Fearing his plans to start an ostrich farm – no, really - might be derailed, nice Nat concocts an especially cunning plan: steal the swag and elope with the girl. Trouble is, first he has a boxing match against the surely-harmless-yet-clearly-completely-deadly Finch. It's as Nat undertakes an intensive training routine - think Jennifer Grey in Dirty Dancing, but with one-arm press-ups - that things start to become shaped like a pear.

Where previously David S Marfield’s film had contentedly dressed itself as a silly thriller draped in small-town menace, now suddenly come preternatural pretensions. Characters implausibly vanish: broken curtains seemingly fix themselves; the local lake displays untimely hypnotic qualities. Furiously jerky camera takes and a drum-demolishing soundtrack up the (pre)tension as Nat struggles to focus on his forearm jab.

Such hokum and a lamentably OTT ending ruin what had been a pleasingly ponderous piece of pap. Sure, there are clunky clichés at every creaky corner (think Coyote creeping up from behind as a drum shudders, or Maestro doing her best "now you see me, now you don't"), but Deepwater was simple enough to maintain cheesy enjoyment.

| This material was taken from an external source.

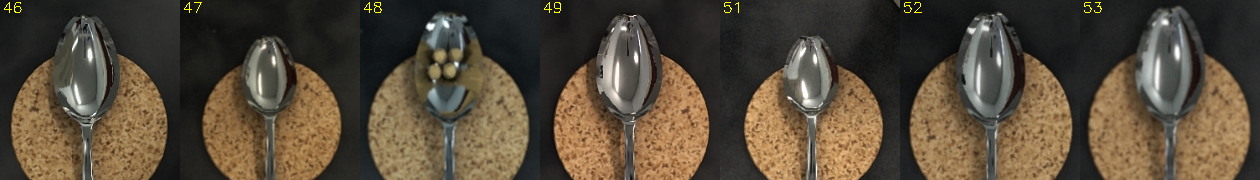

Most of this pleasure stemmed from the fine form of the Coyote, joyously at his most barking. Clad in listless short-sleeves-and-slacks and replete with exaggerated side parting, his Finch is as grizzly as he is grotesque, and yet somehow cuddly with it. Black is predictably overshadowed opposite such a VHS veteran, but still does well as the unwisely gumptious upstart.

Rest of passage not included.